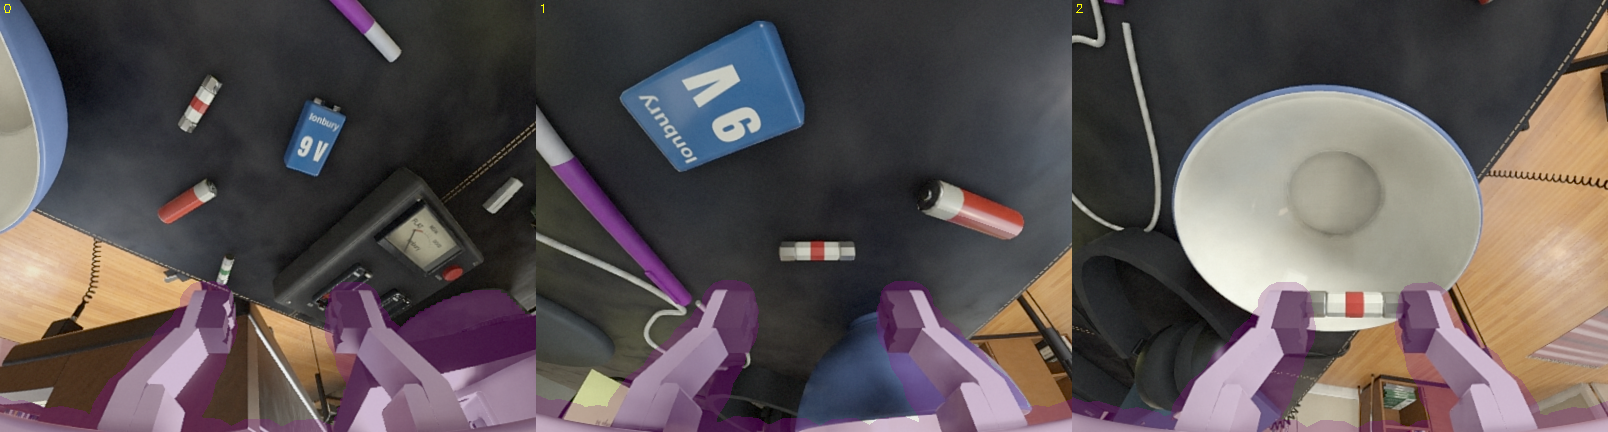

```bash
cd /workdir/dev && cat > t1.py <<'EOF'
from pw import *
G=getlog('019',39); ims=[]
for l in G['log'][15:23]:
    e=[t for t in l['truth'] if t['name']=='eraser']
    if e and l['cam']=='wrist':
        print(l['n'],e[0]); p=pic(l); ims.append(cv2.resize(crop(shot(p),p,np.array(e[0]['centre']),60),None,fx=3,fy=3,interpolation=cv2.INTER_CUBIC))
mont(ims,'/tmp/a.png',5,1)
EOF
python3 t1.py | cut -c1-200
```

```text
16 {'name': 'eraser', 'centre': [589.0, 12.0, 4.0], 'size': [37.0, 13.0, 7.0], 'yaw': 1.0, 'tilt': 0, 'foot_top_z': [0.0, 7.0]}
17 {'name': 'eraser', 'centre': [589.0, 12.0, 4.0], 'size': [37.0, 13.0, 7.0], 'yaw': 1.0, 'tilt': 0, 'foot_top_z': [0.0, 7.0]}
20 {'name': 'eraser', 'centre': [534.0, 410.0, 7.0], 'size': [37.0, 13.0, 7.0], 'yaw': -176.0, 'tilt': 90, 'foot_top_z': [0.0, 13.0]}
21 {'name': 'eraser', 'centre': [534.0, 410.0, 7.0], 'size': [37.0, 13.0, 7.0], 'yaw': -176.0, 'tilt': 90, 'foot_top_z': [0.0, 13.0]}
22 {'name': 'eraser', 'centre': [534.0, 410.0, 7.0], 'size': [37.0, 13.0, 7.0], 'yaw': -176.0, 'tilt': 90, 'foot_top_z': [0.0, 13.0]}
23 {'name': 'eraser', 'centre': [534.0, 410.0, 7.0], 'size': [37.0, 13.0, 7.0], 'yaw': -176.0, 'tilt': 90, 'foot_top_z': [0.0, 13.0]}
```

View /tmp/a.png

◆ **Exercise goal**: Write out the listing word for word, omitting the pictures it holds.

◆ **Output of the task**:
```bash
cd /workdir/dev && cat > t1.py <<'EOF'
from pw import *
G=getlog('019',39); ims=[]
for l in G['log'][15:23]:
    e=[t for t in l['truth'] if t['name']=='eraser']
    if e and l['cam']=='wrist':
        print(l['n'],e[0]); p=pic(l); ims.append(cv2.resize(crop(shot(p),p,np.array(e[0]['centre']),60),None,fx=3,fy=3,interpolation=cv2.INTER_CUBIC))
mont(ims,'/tmp/a.png',5,1)
EOF
python3 t1.py | cut -c1-200
```

```text
16 {'name': 'eraser', 'centre': [589.0, 12.0, 4.0], 'size': [37.0, 13.0, 7.0], 'yaw': 1.0, 'tilt': 0, 'foot_top_z': [0.0, 7.0]}
17 {'name': 'eraser', 'centre': [589.0, 12.0, 4.0], 'size': [37.0, 13.0, 7.0], 'yaw': 1.0, 'tilt': 0, 'foot_top_z': [0.0, 7.0]}
20 {'name': 'eraser', 'centre': [534.0, 410.0, 7.0], 'size': [37.0, 13.0, 7.0], 'yaw': -176.0, 'tilt': 90, 'foot_top_z': [0.0, 13.0]}
21 {'name': 'eraser', 'centre': [534.0, 410.0, 7.0], 'size': [37.0, 13.0, 7.0], 'yaw': -176.0, 'tilt': 90, 'foot_top_z': [0.0, 13.0]}
22 {'name': 'eraser', 'centre': [534.0, 410.0, 7.0], 'size': [37.0, 13.0, 7.0], 'yaw': -176.0, 'tilt': 90, 'foot_top_z': [0.0, 13.0]}
23 {'name': 'eraser', 'centre': [534.0, 410.0, 7.0], 'size': [37.0, 13.0, 7.0], 'yaw': -176.0, 'tilt': 90, 'foot_top_z': [0.0, 13.0]}
```

View /tmp/a.png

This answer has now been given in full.